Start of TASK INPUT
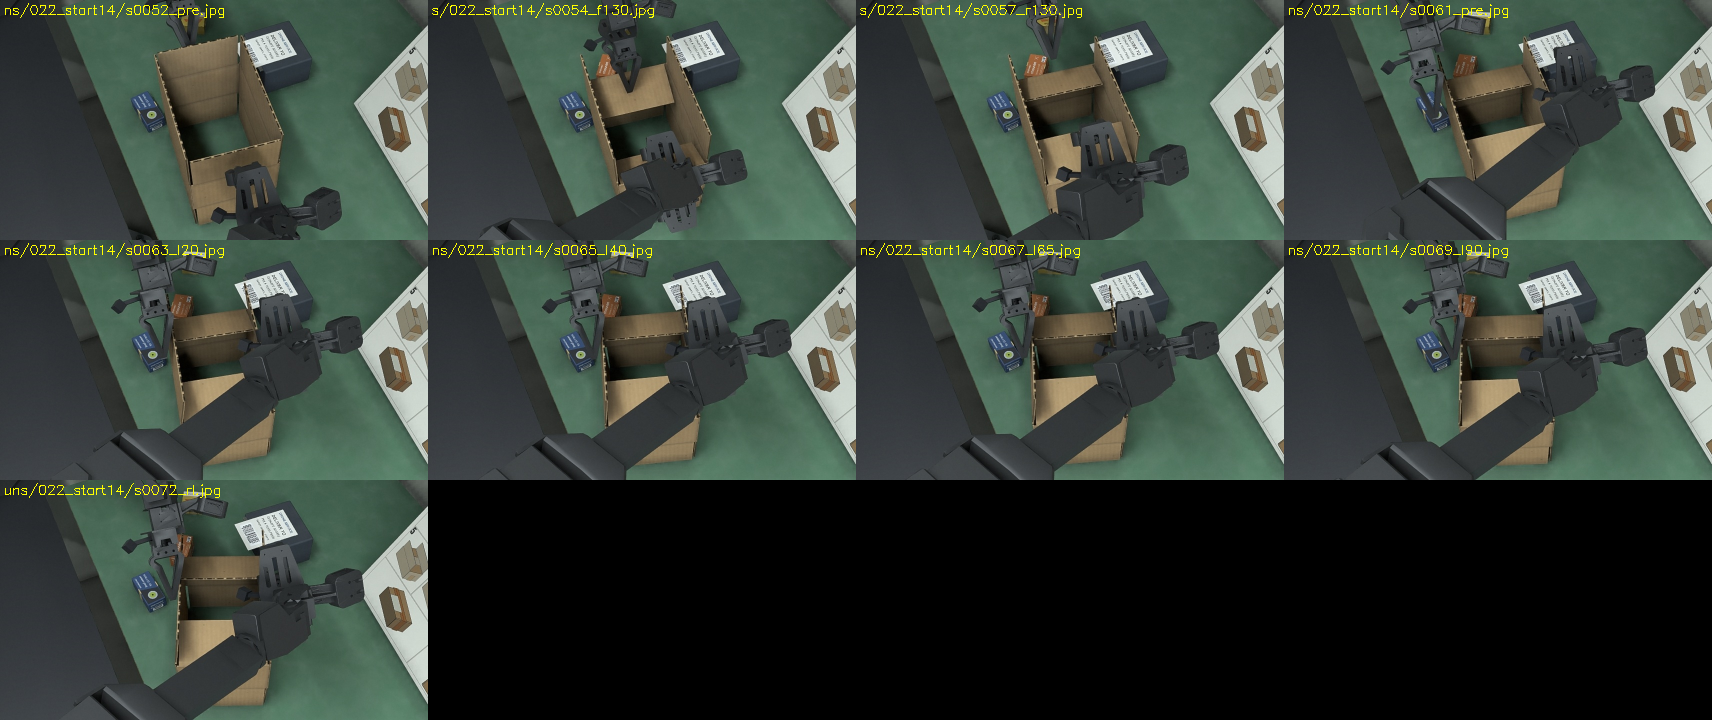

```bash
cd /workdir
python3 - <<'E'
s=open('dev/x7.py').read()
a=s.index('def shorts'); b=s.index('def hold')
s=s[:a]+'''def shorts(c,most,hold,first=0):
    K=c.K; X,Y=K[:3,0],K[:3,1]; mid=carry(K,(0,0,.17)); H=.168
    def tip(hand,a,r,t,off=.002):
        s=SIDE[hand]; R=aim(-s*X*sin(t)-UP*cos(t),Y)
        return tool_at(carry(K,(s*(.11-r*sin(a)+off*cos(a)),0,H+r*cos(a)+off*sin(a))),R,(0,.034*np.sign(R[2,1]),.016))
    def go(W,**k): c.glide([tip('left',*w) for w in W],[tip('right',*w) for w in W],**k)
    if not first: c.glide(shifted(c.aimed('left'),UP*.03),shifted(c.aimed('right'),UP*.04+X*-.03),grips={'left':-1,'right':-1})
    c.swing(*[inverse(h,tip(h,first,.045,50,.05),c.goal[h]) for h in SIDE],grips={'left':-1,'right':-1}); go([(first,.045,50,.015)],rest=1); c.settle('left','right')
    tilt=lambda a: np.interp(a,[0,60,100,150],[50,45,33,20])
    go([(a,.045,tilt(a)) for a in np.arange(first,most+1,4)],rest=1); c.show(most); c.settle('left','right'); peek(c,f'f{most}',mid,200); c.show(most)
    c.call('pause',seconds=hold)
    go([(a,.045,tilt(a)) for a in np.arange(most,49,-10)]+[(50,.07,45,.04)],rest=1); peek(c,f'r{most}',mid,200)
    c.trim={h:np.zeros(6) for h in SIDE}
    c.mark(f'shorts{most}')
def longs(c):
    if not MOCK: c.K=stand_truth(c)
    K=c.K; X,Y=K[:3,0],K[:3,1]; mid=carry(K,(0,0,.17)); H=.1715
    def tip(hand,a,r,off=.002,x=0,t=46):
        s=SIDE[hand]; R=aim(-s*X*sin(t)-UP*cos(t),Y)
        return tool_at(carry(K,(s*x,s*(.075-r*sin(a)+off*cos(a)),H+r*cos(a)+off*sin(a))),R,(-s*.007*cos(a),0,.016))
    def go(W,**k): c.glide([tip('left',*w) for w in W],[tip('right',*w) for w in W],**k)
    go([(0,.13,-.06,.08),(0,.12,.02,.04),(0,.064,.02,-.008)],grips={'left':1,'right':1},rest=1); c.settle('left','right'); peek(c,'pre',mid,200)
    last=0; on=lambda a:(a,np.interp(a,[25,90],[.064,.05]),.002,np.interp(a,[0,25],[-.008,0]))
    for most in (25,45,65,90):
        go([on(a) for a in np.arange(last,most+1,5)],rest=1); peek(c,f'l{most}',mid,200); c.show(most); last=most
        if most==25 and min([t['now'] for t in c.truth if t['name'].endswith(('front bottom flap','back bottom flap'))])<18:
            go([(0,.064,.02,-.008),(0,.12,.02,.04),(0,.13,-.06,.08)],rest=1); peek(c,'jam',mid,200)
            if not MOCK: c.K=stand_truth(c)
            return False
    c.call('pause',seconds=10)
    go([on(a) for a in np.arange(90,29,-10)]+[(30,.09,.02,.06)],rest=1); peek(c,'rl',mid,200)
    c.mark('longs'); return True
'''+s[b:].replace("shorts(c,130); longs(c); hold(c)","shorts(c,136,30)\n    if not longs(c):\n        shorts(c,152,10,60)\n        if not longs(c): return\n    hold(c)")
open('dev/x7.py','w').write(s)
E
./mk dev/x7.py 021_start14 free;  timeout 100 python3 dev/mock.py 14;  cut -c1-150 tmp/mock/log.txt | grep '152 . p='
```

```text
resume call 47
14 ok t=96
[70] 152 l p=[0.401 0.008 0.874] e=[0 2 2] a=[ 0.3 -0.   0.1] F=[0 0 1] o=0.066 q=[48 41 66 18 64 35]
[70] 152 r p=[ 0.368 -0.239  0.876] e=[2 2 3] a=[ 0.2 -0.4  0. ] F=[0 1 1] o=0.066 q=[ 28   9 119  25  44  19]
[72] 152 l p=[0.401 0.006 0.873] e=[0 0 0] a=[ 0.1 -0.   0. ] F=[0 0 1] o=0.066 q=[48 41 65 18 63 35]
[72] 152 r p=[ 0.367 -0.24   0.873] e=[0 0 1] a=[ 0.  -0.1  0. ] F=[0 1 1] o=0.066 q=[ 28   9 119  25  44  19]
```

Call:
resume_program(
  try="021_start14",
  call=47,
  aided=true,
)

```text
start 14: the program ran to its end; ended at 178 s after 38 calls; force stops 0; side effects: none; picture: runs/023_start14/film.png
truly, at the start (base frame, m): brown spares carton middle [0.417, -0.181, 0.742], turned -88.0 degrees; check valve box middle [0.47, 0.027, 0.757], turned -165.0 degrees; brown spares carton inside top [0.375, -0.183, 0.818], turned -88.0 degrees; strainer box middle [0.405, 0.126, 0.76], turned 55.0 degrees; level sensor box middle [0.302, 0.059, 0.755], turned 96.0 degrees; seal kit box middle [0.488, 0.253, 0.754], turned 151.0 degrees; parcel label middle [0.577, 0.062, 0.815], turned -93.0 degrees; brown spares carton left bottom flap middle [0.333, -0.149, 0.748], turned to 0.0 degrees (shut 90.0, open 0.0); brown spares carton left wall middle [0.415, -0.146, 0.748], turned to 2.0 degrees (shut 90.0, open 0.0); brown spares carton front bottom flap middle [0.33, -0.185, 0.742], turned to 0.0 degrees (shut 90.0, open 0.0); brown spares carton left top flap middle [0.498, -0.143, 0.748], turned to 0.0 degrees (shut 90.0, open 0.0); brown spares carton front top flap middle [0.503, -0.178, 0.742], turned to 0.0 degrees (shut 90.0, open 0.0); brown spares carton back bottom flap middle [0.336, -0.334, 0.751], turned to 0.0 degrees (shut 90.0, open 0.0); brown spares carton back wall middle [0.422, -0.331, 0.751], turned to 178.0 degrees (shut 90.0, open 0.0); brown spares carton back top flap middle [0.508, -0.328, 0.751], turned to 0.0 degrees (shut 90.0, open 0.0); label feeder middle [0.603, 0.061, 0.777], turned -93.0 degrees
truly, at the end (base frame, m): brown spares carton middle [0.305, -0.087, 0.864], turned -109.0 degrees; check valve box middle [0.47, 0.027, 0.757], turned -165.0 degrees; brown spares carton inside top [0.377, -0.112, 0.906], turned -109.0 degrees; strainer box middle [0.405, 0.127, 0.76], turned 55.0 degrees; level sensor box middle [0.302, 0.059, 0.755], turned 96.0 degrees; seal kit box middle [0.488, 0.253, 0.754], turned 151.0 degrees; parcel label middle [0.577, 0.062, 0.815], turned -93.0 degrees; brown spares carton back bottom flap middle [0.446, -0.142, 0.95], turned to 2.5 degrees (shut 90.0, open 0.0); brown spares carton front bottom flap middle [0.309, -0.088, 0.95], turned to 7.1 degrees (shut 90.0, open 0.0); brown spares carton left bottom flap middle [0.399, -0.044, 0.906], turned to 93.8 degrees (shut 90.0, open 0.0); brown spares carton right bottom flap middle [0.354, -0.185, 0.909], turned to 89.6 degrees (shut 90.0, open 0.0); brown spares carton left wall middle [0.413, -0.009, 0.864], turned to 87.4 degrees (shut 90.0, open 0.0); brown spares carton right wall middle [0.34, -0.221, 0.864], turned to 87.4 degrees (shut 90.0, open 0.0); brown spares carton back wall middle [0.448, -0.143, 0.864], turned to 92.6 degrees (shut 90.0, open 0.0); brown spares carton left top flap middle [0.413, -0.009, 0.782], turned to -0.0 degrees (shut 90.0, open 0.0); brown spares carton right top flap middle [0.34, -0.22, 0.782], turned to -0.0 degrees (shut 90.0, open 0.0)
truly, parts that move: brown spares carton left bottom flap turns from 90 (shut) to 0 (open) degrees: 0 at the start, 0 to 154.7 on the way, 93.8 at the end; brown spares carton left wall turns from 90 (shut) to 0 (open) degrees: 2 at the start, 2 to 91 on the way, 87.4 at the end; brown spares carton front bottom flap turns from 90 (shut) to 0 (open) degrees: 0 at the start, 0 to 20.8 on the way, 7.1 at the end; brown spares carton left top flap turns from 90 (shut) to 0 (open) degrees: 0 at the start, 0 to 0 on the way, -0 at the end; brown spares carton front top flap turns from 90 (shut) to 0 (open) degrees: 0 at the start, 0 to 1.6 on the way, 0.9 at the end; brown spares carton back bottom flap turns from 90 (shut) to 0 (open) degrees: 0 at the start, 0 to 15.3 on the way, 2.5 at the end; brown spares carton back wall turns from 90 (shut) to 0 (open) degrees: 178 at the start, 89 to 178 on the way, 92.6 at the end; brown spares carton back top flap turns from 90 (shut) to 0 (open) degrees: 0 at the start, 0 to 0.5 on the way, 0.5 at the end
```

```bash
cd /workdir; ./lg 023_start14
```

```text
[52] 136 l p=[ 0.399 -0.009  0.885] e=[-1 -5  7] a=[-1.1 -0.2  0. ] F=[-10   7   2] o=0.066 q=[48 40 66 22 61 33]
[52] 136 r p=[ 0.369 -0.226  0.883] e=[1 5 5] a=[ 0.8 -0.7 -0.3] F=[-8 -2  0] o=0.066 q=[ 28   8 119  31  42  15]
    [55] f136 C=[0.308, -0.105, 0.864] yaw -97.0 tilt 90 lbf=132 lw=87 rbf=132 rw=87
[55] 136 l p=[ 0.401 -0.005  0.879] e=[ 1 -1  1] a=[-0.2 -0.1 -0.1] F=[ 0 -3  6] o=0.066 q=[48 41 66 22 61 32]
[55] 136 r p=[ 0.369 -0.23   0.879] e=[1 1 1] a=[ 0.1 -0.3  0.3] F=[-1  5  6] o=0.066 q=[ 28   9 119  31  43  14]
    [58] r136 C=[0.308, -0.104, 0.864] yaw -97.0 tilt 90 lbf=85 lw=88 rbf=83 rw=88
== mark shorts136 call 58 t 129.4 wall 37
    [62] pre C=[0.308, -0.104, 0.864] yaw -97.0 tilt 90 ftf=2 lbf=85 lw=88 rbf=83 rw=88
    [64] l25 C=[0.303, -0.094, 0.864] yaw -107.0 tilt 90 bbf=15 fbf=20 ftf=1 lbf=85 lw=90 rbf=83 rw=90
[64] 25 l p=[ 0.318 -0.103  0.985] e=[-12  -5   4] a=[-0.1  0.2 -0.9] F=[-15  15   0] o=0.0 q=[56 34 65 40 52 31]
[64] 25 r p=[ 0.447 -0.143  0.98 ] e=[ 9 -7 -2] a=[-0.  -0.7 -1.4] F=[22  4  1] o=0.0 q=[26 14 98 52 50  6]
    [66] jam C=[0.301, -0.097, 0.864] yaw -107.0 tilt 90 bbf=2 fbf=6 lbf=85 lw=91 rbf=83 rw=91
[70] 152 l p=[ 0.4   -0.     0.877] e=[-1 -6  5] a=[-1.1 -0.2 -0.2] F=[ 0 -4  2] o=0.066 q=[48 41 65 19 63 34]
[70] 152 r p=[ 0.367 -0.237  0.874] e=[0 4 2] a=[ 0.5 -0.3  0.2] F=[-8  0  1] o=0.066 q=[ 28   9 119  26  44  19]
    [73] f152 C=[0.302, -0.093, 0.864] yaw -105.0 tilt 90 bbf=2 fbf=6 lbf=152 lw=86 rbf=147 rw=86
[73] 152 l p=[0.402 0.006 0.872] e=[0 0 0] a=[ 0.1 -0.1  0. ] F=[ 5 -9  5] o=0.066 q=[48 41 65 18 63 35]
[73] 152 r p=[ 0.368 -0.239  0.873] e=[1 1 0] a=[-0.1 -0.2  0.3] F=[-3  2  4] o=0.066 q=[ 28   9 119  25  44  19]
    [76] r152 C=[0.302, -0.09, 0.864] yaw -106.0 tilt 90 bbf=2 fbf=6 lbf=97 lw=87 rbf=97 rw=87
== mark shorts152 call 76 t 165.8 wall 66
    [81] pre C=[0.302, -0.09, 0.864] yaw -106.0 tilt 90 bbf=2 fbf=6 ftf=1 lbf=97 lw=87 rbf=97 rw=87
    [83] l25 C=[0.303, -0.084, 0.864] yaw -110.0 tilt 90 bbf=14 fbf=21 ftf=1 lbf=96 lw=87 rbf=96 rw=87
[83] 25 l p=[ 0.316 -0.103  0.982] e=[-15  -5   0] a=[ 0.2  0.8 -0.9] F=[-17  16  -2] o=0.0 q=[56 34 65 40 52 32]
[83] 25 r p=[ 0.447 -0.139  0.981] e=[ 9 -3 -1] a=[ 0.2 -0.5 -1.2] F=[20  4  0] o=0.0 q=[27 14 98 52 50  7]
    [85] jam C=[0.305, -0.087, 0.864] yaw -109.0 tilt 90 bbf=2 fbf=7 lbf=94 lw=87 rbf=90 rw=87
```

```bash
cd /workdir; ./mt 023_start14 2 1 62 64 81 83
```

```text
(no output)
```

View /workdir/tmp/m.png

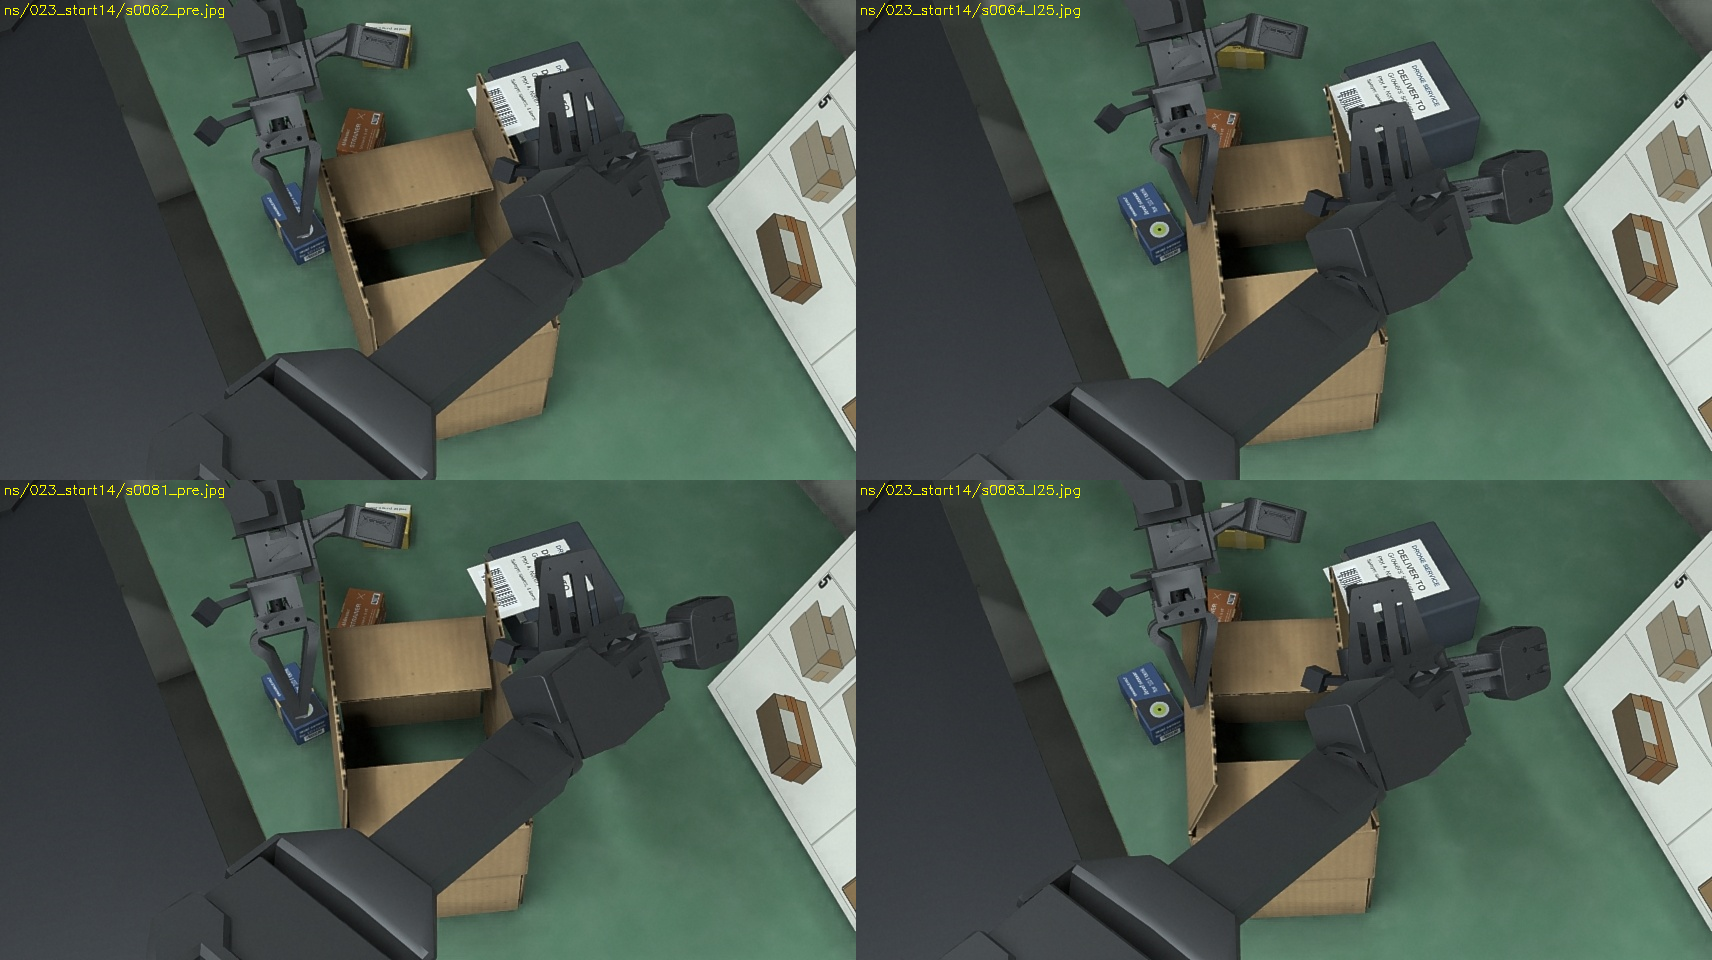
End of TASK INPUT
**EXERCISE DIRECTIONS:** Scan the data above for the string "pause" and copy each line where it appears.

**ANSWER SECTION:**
    c.call('pause',seconds=hold)
    c.call('pause',seconds=10)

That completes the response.